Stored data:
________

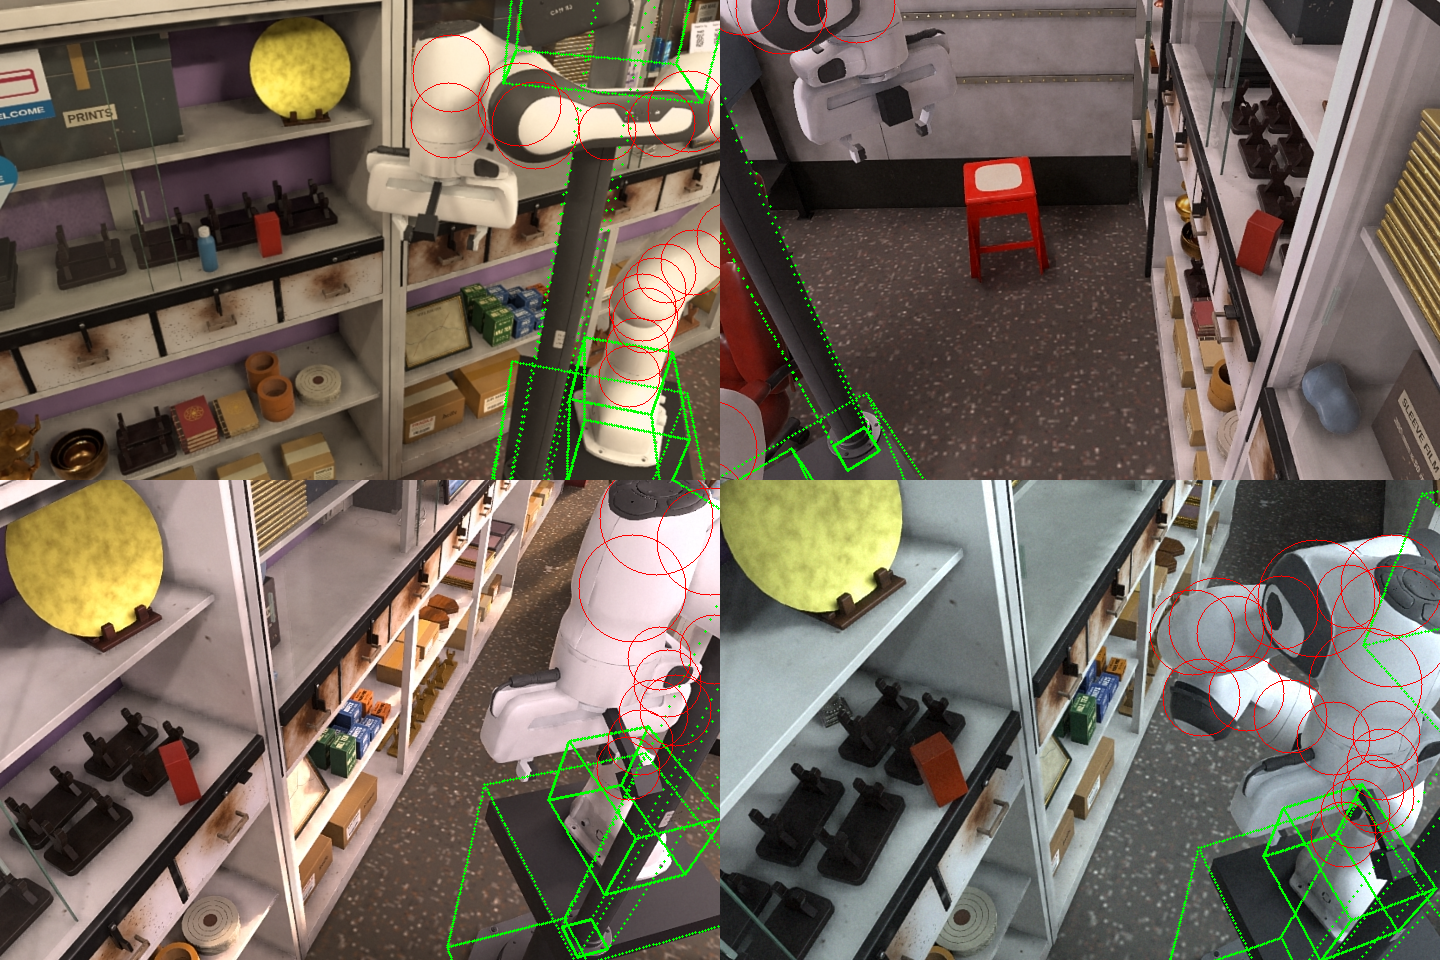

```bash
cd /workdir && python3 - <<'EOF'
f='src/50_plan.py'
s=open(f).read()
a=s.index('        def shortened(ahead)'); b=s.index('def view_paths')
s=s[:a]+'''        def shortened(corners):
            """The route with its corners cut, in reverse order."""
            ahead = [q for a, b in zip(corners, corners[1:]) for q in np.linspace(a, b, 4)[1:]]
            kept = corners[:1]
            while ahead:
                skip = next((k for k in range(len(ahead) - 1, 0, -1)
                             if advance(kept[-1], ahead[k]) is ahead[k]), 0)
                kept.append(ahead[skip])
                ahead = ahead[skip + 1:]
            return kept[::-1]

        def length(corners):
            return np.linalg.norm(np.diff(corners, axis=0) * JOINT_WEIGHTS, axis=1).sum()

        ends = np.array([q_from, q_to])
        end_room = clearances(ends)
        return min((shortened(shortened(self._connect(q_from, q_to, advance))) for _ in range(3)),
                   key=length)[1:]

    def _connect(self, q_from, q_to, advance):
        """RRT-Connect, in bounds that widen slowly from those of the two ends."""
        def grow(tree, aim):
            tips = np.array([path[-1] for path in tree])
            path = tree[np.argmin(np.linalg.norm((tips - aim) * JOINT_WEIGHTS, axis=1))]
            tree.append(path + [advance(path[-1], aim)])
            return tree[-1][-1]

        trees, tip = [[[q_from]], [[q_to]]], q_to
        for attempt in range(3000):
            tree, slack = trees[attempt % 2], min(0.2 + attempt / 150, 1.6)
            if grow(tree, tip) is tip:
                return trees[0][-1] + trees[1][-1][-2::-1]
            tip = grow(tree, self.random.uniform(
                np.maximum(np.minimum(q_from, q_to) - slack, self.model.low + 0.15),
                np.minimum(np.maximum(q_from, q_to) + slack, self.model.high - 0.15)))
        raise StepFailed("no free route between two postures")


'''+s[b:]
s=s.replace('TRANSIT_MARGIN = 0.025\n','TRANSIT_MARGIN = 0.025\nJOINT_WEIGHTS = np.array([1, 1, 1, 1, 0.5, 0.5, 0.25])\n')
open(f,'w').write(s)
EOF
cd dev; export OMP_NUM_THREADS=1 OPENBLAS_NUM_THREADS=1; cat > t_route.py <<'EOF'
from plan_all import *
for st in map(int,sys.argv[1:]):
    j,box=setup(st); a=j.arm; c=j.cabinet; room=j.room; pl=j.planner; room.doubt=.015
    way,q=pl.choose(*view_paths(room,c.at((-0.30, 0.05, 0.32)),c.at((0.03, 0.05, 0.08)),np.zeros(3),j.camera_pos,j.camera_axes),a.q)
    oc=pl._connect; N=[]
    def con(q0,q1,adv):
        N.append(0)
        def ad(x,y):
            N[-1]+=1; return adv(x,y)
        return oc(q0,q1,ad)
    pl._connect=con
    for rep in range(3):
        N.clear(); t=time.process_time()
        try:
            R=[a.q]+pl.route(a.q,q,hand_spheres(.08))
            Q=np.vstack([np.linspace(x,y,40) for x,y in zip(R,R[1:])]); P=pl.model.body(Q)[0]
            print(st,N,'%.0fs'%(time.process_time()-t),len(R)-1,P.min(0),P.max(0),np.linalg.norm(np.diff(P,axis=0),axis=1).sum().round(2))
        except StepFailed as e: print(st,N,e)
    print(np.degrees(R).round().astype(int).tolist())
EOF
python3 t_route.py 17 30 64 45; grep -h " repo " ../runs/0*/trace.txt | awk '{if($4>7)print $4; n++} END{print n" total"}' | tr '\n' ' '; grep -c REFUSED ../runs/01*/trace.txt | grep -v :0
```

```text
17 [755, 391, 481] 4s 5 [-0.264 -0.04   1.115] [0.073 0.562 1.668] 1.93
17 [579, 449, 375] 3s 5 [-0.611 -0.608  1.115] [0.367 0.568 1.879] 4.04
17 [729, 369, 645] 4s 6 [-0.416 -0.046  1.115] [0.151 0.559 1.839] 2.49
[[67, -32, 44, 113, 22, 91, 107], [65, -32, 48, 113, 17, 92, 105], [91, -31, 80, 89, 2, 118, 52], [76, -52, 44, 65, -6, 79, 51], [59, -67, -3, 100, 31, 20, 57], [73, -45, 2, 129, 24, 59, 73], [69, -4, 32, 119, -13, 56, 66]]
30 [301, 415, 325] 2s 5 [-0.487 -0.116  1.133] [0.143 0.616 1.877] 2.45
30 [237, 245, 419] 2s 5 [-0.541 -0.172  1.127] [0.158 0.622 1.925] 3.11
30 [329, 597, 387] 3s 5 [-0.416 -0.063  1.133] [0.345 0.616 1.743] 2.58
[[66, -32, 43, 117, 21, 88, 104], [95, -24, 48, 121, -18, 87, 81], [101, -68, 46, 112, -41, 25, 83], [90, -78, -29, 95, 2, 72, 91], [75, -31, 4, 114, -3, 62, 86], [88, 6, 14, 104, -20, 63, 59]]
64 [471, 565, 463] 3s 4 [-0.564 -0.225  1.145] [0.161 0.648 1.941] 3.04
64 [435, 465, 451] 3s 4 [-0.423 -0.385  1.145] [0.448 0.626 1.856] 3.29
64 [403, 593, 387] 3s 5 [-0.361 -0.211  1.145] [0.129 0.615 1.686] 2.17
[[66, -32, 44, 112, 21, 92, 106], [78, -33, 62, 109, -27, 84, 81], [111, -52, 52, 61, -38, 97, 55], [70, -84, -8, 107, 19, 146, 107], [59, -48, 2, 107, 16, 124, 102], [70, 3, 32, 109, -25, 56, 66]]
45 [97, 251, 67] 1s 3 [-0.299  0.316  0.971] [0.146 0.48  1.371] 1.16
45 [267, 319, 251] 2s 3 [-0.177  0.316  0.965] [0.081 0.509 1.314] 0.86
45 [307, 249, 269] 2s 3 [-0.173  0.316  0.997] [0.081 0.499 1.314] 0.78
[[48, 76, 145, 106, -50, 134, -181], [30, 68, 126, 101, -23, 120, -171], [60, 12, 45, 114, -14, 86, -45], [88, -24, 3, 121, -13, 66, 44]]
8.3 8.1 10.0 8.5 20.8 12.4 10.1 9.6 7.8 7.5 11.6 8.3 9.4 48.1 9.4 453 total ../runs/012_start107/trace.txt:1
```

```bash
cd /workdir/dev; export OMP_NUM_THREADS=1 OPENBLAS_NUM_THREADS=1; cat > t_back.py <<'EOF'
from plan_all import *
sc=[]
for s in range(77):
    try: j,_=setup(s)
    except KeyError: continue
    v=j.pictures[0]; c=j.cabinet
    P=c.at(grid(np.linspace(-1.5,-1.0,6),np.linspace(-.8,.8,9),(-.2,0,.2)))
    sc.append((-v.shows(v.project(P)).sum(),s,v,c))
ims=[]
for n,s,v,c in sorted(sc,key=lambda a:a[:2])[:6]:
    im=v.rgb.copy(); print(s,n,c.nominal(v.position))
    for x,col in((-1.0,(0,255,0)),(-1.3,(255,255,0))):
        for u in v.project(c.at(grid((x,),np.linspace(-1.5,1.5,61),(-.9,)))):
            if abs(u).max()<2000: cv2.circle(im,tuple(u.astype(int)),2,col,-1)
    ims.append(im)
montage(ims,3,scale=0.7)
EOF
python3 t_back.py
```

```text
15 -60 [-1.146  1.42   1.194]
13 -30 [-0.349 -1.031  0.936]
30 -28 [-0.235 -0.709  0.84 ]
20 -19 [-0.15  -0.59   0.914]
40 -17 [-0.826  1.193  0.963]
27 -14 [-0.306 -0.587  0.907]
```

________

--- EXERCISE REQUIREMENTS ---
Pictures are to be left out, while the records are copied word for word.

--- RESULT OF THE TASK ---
```bash
cd /workdir && python3 - <<'EOF'
f='src/50_plan.py'
s=open(f).read()
a=s.index('        def shortened(ahead)'); b=s.index('def view_paths')
s=s[:a]+'''        def shortened(corners):
            """The route with its corners cut, in reverse order."""
            ahead = [q for a, b in zip(corners, corners[1:]) for q in np.linspace(a, b, 4)[1:]]
            kept = corners[:1]
            while ahead:
                skip = next((k for k in range(len(ahead) - 1, 0, -1)
                             if advance(kept[-1], ahead[k]) is ahead[k]), 0)
                kept.append(ahead[skip])
                ahead = ahead[skip + 1:]
            return kept[::-1]

        def length(corners):
            return np.linalg.norm(np.diff(corners, axis=0) * JOINT_WEIGHTS, axis=1).sum()

        ends = np.array([q_from, q_to])
        end_room = clearances(ends)
        return min((shortened(shortened(self._connect(q_from, q_to, advance))) for _ in range(3)),
                   key=length)[1:]

    def _connect(self, q_from, q_to, advance):
        """RRT-Connect, in bounds that widen slowly from those of the two ends."""
        def grow(tree, aim):
            tips = np.array([path[-1] for path in tree])
            path = tree[np.argmin(np.linalg.norm((tips - aim) * JOINT_WEIGHTS, axis=1))]
            tree.append(path + [advance(path[-1], aim)])
            return tree[-1][-1]

        trees, tip = [[[q_from]], [[q_to]]], q_to
        for attempt in range(3000):
            tree, slack = trees[attempt % 2], min(0.2 + attempt / 150, 1.6)
            if grow(tree, tip) is tip:
                return trees[0][-1] + trees[1][-1][-2::-1]
            tip = grow(tree, self.random.uniform(
                np.maximum(np.minimum(q_from, q_to) - slack, self.model.low + 0.15),
                np.minimum(np.maximum(q_from, q_to) + slack, self.model.high - 0.15)))
        raise StepFailed("no free route between two postures")


'''+s[b:]
s=s.replace('TRANSIT_MARGIN = 0.025\n','TRANSIT_MARGIN = 0.025\nJOINT_WEIGHTS = np.array([1, 1, 1, 1, 0.5, 0.5, 0.25])\n')
open(f,'w').write(s)
EOF
cd dev; export OMP_NUM_THREADS=1 OPENBLAS_NUM_THREADS=1; cat > t_route.py <<'EOF'
from plan_all import *
for st in map(int,sys.argv[1:]):
    j,box=setup(st); a=j.arm; c=j.cabinet; room=j.room; pl=j.planner; room.doubt=.015
    way,q=pl.choose(*view_paths(room,c.at((-0.30, 0.05, 0.32)),c.at((0.03, 0.05, 0.08)),np.zeros(3),j.camera_pos,j.camera_axes),a.q)
    oc=pl._connect; N=[]
    def con(q0,q1,adv):
        N.append(0)
        def ad(x,y):
            N[-1]+=1; return adv(x,y)
        return oc(q0,q1,ad)
    pl._connect=con
    for rep in range(3):
        N.clear(); t=time.process_time()
        try:
            R=[a.q]+pl.route(a.q,q,hand_spheres(.08))
            Q=np.vstack([np.linspace(x,y,40) for x,y in zip(R,R[1:])]); P=pl.model.body(Q)[0]
            print(st,N,'%.0fs'%(time.process_time()-t),len(R)-1,P.min(0),P.max(0),np.linalg.norm(np.diff(P,axis=0),axis=1).sum().round(2))
        except StepFailed as e: print(st,N,e)
    print(np.degrees(R).round().astype(int).tolist())
EOF
python3 t_route.py 17 30 64 45; grep -h " repo " ../runs/0*/trace.txt | awk '{if($4>7)print $4; n++} END{print n" total"}' | tr '\n' ' '; grep -c REFUSED ../runs/01*/trace.txt | grep -v :0
```

```text
17 [755, 391, 481] 4s 5 [-0.264 -0.04   1.115] [0.073 0.562 1.668] 1.93
17 [579, 449, 375] 3s 5 [-0.611 -0.608  1.115] [0.367 0.568 1.879] 4.04
17 [729, 369, 645] 4s 6 [-0.416 -0.046  1.115] [0.151 0.559 1.839] 2.49
[[67, -32, 44, 113, 22, 91, 107], [65, -32, 48, 113, 17, 92, 105], [91, -31, 80, 89, 2, 118, 52], [76, -52, 44, 65, -6, 79, 51], [59, -67, -3, 100, 31, 20, 57], [73, -45, 2, 129, 24, 59, 73], [69, -4, 32, 119, -13, 56, 66]]
30 [301, 415, 325] 2s 5 [-0.487 -0.116  1.133] [0.143 0.616 1.877] 2.45
30 [237, 245, 419] 2s 5 [-0.541 -0.172  1.127] [0.158 0.622 1.925] 3.11
30 [329, 597, 387] 3s 5 [-0.416 -0.063  1.133] [0.345 0.616 1.743] 2.58
[[66, -32, 43, 117, 21, 88, 104], [95, -24, 48, 121, -18, 87, 81], [101, -68, 46, 112, -41, 25, 83], [90, -78, -29, 95, 2, 72, 91], [75, -31, 4, 114, -3, 62, 86], [88, 6, 14, 104, -20, 63, 59]]
64 [471, 565, 463] 3s 4 [-0.564 -0.225  1.145] [0.161 0.648 1.941] 3.04
64 [435, 465, 451] 3s 4 [-0.423 -0.385  1.145] [0.448 0.626 1.856] 3.29
64 [403, 593, 387] 3s 5 [-0.361 -0.211  1.145] [0.129 0.615 1.686] 2.17
[[66, -32, 44, 112, 21, 92, 106], [78, -33, 62, 109, -27, 84, 81], [111, -52, 52, 61, -38, 97, 55], [70, -84, -8, 107, 19, 146, 107], [59, -48, 2, 107, 16, 124, 102], [70, 3, 32, 109, -25, 56, 66]]
45 [97, 251, 67] 1s 3 [-0.299  0.316  0.971] [0.146 0.48  1.371] 1.16
45 [267, 319, 251] 2s 3 [-0.177  0.316  0.965] [0.081 0.509 1.314] 0.86
45 [307, 249, 269] 2s 3 [-0.173  0.316  0.997] [0.081 0.499 1.314] 0.78
[[48, 76, 145, 106, -50, 134, -181], [30, 68, 126, 101, -23, 120, -171], [60, 12, 45, 114, -14, 86, -45], [88, -24, 3, 121, -13, 66, 44]]
8.3 8.1 10.0 8.5 20.8 12.4 10.1 9.6 7.8 7.5 11.6 8.3 9.4 48.1 9.4 453 total ../runs/012_start107/trace.txt:1
```

```bash
cd /workdir/dev; export OMP_NUM_THREADS=1 OPENBLAS_NUM_THREADS=1; cat > t_back.py <<'EOF'
from plan_all import *
sc=[]
for s in range(77):
    try: j,_=setup(s)
    except KeyError: continue
    v=j.pictures[0]; c=j.cabinet
    P=c.at(grid(np.linspace(-1.5,-1.0,6),np.linspace(-.8,.8,9),(-.2,0,.2)))
    sc.append((-v.shows(v.project(P)).sum(),s,v,c))
ims=[]
for n,s,v,c in sorted(sc,key=lambda a:a[:2])[:6]:
    im=v.rgb.copy(); print(s,n,c.nominal(v.position))
    for x,col in((-1.0,(0,255,0)),(-1.3,(255,255,0))):
        for u in v.project(c.at(grid((x,),np.linspace(-1.5,1.5,61),(-.9,)))):
            if abs(u).max()<2000: cv2.circle(im,tuple(u.astype(int)),2,col,-1)
    ims.append(im)
montage(ims,3,scale=0.7)
EOF
python3 t_back.py
```

```text
15 -60 [-1.146  1.42   1.194]
13 -30 [-0.349 -1.031  0.936]
30 -28 [-0.235 -0.709  0.84 ]
20 -19 [-0.15  -0.59   0.914]
40 -17 [-0.826  1.193  0.963]
27 -14 [-0.306 -0.587  0.907]
```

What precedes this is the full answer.